Bounce is the angle between the leading edge of the club and the sole. When you open the face, you’re increasing both loft and bounce. That extra bounce is what allows the club to skim through the grass instead of digging into it. It’s the difference between sliding cleanly under the ball and chunking it.
When Phil Mickelson hits a flop, he opens the face dramatically, sometimes nearly flat, specifically to maximize bounce and loft at the same time. The club glides. It doesn’t dig.
Swing along your shoulder line, not your target line. Because your body is open, your swing path will naturally go left. That’s correct. Trust it.

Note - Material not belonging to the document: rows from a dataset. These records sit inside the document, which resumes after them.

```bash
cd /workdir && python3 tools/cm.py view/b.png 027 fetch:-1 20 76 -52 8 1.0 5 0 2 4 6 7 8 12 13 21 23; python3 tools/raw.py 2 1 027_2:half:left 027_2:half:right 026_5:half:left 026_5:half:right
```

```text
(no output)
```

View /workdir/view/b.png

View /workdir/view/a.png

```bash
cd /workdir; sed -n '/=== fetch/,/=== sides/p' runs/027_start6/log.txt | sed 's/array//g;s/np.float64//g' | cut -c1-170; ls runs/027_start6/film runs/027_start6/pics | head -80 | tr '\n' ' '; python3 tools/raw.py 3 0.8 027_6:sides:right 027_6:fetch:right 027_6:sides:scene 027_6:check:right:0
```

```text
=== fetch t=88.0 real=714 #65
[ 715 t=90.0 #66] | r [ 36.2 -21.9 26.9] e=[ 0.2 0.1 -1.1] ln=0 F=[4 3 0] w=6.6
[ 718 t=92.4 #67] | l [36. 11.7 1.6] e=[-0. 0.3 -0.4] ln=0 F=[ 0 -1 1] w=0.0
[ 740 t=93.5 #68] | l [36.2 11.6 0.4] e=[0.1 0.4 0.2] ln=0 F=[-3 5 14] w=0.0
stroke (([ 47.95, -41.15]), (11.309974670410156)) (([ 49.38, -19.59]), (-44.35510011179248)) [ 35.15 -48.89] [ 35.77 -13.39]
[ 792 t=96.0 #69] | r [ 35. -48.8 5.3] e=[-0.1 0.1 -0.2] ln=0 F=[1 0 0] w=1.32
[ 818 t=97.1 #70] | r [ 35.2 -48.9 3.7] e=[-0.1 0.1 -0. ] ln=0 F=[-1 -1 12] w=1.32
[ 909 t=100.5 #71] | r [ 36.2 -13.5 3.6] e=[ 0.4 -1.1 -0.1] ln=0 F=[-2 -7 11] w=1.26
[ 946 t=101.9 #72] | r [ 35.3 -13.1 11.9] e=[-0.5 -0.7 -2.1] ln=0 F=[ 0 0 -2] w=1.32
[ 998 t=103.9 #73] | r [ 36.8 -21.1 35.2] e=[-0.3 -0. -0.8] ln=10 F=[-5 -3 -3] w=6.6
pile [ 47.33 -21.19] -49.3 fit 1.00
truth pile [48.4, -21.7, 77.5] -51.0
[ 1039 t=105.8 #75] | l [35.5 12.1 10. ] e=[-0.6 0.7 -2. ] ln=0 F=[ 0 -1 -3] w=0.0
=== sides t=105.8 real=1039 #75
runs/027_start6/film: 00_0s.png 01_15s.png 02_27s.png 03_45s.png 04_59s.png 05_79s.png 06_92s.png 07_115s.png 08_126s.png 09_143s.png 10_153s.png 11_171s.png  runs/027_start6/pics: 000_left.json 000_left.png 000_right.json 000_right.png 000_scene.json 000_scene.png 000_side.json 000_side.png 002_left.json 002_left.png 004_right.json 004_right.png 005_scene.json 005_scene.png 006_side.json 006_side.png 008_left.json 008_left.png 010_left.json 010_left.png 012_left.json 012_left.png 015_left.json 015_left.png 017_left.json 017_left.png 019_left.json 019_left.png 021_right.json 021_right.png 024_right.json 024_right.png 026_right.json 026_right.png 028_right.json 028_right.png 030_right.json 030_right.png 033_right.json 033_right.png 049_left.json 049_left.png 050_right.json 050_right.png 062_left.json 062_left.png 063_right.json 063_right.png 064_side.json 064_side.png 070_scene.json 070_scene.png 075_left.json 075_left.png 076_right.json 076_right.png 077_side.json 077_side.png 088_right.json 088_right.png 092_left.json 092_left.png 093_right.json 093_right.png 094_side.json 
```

The motion is long and smooth. You need a full, unhurried motion to generate the speed required to get the ball up in the air over a short distance. Most golfers instinctively decelerate because they’re nervous about hitting it too far. Deceleration is what causes chunks and blades. Commit to the swing and accelerate through impact.
Let the club scrape the grass for as long as possible through the hitting zone. The longer the sole stays in contact with the turf, the more you’re using the bounce and the better the contact. Finish high, with the club well above your shoulder.
The flop shot is not something you want to attempt for the first time during a round. Find a practice green with some rough around it and spend time hitting flops from different lies, fluffy rough, slightly tighter grass, uphill and downhill. Get a feel for how far the ball carries with different swing lengths. The swing tempo stays the same. The length of the swing controls the distance.
Once you can hit it high and land it softly with some consistency, you’re ready to bring it to the course.